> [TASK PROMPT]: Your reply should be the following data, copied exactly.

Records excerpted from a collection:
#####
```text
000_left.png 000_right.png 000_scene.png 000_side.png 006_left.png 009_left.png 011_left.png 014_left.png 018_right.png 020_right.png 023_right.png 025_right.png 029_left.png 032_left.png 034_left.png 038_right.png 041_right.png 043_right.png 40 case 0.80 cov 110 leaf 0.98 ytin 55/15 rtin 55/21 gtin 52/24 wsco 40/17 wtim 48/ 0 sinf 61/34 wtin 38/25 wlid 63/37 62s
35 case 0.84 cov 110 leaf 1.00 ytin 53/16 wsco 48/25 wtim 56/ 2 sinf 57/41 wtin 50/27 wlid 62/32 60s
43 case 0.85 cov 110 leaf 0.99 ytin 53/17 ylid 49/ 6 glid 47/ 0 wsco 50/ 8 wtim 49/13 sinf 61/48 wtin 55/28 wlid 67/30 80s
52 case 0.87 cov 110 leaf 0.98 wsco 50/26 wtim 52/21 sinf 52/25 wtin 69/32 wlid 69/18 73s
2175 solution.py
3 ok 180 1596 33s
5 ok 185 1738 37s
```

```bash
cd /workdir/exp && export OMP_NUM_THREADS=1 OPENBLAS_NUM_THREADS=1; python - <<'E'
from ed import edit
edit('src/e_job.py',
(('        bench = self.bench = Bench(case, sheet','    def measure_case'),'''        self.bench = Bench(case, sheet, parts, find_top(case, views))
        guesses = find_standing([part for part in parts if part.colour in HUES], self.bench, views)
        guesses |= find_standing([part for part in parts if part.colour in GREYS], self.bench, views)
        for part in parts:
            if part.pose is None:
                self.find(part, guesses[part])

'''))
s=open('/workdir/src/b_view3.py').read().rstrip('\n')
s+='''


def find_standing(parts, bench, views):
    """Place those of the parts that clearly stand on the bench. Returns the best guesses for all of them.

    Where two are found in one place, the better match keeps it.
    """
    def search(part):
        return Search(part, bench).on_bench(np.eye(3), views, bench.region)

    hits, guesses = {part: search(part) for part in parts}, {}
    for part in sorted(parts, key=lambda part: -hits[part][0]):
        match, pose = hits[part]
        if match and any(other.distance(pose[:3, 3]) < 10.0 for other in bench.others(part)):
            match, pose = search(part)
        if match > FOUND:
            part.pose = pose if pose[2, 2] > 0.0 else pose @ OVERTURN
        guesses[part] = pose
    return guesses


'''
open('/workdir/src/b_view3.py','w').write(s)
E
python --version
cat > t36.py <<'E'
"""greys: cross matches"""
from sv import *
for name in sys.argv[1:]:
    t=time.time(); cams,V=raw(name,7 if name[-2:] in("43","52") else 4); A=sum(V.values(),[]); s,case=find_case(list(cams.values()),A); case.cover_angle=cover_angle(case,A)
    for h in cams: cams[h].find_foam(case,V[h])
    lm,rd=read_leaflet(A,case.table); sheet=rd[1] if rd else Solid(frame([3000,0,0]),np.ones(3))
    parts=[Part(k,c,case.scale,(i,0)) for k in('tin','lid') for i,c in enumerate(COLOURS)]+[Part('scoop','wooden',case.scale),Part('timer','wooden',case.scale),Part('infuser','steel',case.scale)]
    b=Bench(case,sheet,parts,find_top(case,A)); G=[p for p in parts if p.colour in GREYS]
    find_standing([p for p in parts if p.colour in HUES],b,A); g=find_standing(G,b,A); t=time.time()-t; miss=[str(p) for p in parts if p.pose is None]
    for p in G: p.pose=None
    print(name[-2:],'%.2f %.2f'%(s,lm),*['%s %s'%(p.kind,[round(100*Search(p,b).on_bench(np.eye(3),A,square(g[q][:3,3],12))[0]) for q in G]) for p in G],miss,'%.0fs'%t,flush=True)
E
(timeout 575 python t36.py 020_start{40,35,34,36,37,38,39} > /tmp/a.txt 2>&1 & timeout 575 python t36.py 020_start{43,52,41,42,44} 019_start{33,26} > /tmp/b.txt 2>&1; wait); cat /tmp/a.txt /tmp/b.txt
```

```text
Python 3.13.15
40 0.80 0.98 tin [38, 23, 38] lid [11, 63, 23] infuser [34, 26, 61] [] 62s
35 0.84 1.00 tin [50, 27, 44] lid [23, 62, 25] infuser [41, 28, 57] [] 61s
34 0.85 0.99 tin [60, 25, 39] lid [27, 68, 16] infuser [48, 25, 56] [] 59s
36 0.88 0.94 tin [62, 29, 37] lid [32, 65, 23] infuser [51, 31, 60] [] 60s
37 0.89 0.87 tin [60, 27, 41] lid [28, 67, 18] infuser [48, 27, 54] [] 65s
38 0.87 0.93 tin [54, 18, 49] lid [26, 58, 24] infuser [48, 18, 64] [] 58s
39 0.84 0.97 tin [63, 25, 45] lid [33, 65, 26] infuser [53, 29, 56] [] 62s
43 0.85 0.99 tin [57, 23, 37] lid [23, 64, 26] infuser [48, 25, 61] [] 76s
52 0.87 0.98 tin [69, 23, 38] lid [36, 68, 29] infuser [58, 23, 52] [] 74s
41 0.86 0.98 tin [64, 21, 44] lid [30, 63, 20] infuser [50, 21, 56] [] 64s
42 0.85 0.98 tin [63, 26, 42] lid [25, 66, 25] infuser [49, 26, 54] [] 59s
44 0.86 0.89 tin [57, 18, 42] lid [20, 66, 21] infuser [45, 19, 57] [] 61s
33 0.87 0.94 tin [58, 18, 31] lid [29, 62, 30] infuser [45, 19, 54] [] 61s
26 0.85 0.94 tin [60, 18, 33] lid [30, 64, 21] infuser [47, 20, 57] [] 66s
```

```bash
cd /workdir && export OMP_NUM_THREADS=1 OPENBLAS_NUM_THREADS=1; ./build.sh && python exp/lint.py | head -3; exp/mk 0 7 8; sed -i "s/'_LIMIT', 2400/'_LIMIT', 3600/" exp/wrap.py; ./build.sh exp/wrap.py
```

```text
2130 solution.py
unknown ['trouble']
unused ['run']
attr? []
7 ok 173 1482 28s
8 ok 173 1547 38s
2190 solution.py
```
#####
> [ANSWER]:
```text
000_left.png 000_right.png 000_scene.png 000_side.png 006_left.png 009_left.png 011_left.png 014_left.png 018_right.png 020_right.png 023_right.png 025_right.png 029_left.png 032_left.png 034_left.png 038_right.png 041_right.png 043_right.png 40 case 0.80 cov 110 leaf 0.98 ytin 55/15 rtin 55/21 gtin 52/24 wsco 40/17 wtim 48/ 0 sinf 61/34 wtin 38/25 wlid 63/37 62s
35 case 0.84 cov 110 leaf 1.00 ytin 53/16 wsco 48/25 wtim 56/ 2 sinf 57/41 wtin 50/27 wlid 62/32 60s
43 case 0.85 cov 110 leaf 0.99 ytin 53/17 ylid 49/ 6 glid 47/ 0 wsco 50/ 8 wtim 49/13 sinf 61/48 wtin 55/28 wlid 67/30 80s
52 case 0.87 cov 110 leaf 0.98 wsco 50/26 wtim 52/21 sinf 52/25 wtin 69/32 wlid 69/18 73s
2175 solution.py
3 ok 180 1596 33s
5 ok 185 1738 37s
```

```bash
cd /workdir/exp && export OMP_NUM_THREADS=1 OPENBLAS_NUM_THREADS=1; python - <<'E'
from ed import edit
edit('src/e_job.py',
(('        bench = self.bench = Bench(case, sheet','    def measure_case'),'''        self.bench = Bench(case, sheet, parts, find_top(case, views))
        guesses = find_standing([part for part in parts if part.colour in HUES], self.bench, views)
        guesses |= find_standing([part for part in parts if part.colour in GREYS], self.bench, views)
        for part in parts:
            if part.pose is None:
                self.find(part, guesses[part])

'''))
s=open('/workdir/src/b_view3.py').read().rstrip('\n')
s+='''


def find_standing(parts, bench, views):
    """Place those of the parts that clearly stand on the bench. Returns the best guesses for all of them.

    Where two are found in one place, the better match keeps it.
    """
    def search(part):
        return Search(part, bench).on_bench(np.eye(3), views, bench.region)

    hits, guesses = {part: search(part) for part in parts}, {}
    for part in sorted(parts, key=lambda part: -hits[part][0]):
        match, pose = hits[part]
        if match and any(other.distance(pose[:3, 3]) < 10.0 for other in bench.others(part)):
            match, pose = search(part)
        if match > FOUND:
            part.pose = pose if pose[2, 2] > 0.0 else pose @ OVERTURN
        guesses[part] = pose
    return guesses


'''
open('/workdir/src/b_view3.py','w').write(s)
E
python --version
cat > t36.py <<'E'
"""greys: cross matches"""
from sv import *
for name in sys.argv[1:]:
    t=time.time(); cams,V=raw(name,7 if name[-2:] in("43","52") else 4); A=sum(V.values(),[]); s,case=find_case(list(cams.values()),A); case.cover_angle=cover_angle(case,A)
    for h in cams: cams[h].find_foam(case,V[h])
    lm,rd=read_leaflet(A,case.table); sheet=rd[1] if rd else Solid(frame([3000,0,0]),np.ones(3))
    parts=[Part(k,c,case.scale,(i,0)) for k in('tin','lid') for i,c in enumerate(COLOURS)]+[Part('scoop','wooden',case.scale),Part('timer','wooden',case.scale),Part('infuser','steel',case.scale)]
    b=Bench(case,sheet,parts,find_top(case,A)); G=[p for p in parts if p.colour in GREYS]
    find_standing([p for p in parts if p.colour in HUES],b,A); g=find_standing(G,b,A); t=time.time()-t; miss=[str(p) for p in parts if p.pose is None]
    for p in G: p.pose=None
    print(name[-2:],'%.2f %.2f'%(s,lm),*['%s %s'%(p.kind,[round(100*Search(p,b).on_bench(np.eye(3),A,square(g[q][:3,3],12))[0]) for q in G]) for p in G],miss,'%.0fs'%t,flush=True)
E
(timeout 575 python t36.py 020_start{40,35,34,36,37,38,39} > /tmp/a.txt 2>&1 & timeout 575 python t36.py 020_start{43,52,41,42,44} 019_start{33,26} > /tmp/b.txt 2>&1; wait); cat /tmp/a.txt /tmp/b.txt
```

```text
Python 3.13.15
40 0.80 0.98 tin [38, 23, 38] lid [11, 63, 23] infuser [34, 26, 61] [] 62s
35 0.84 1.00 tin [50, 27, 44] lid [23, 62, 25] infuser [41, 28, 57] [] 61s
34 0.85 0.99 tin [60, 25, 39] lid [27, 68, 16] infuser [48, 25, 56] [] 59s
36 0.88 0.94 tin [62, 29, 37] lid [32, 65, 23] infuser [51, 31, 60] [] 60s
37 0.89 0.87 tin [60, 27, 41] lid [28, 67, 18] infuser [48, 27, 54] [] 65s
38 0.87 0.93 tin [54, 18, 49] lid [26, 58, 24] infuser [48, 18, 64] [] 58s
39 0.84 0.97 tin [63, 25, 45] lid [33, 65, 26] infuser [53, 29, 56] [] 62s
43 0.85 0.99 tin [57, 23, 37] lid [23, 64, 26] infuser [48, 25, 61] [] 76s
52 0.87 0.98 tin [69, 23, 38] lid [36, 68, 29] infuser [58, 23, 52] [] 74s
41 0.86 0.98 tin [64, 21, 44] lid [30, 63, 20] infuser [50, 21, 56] [] 64s
42 0.85 0.98 tin [63, 26, 42] lid [25, 66, 25] infuser [49, 26, 54] [] 59s
44 0.86 0.89 tin [57, 18, 42] lid [20, 66, 21] infuser [45, 19, 57] [] 61s
33 0.87 0.94 tin [58, 18, 31] lid [29, 62, 30] infuser [45, 19, 54] [] 61s
26 0.85 0.94 tin [60, 18, 33] lid [30, 64, 21] infuser [47, 20, 57] [] 66s
```

```bash
cd /workdir && export OMP_NUM_THREADS=1 OPENBLAS_NUM_THREADS=1; ./build.sh && python exp/lint.py | head -3; exp/mk 0 7 8; sed -i "s/'_LIMIT', 2400/'_LIMIT', 3600/" exp/wrap.py; ./build.sh exp/wrap.py
```

```text
2130 solution.py
unknown ['trouble']
unused ['run']
attr? []
7 ok 173 1482 28s
8 ok 173 1547 38s
2190 solution.py
```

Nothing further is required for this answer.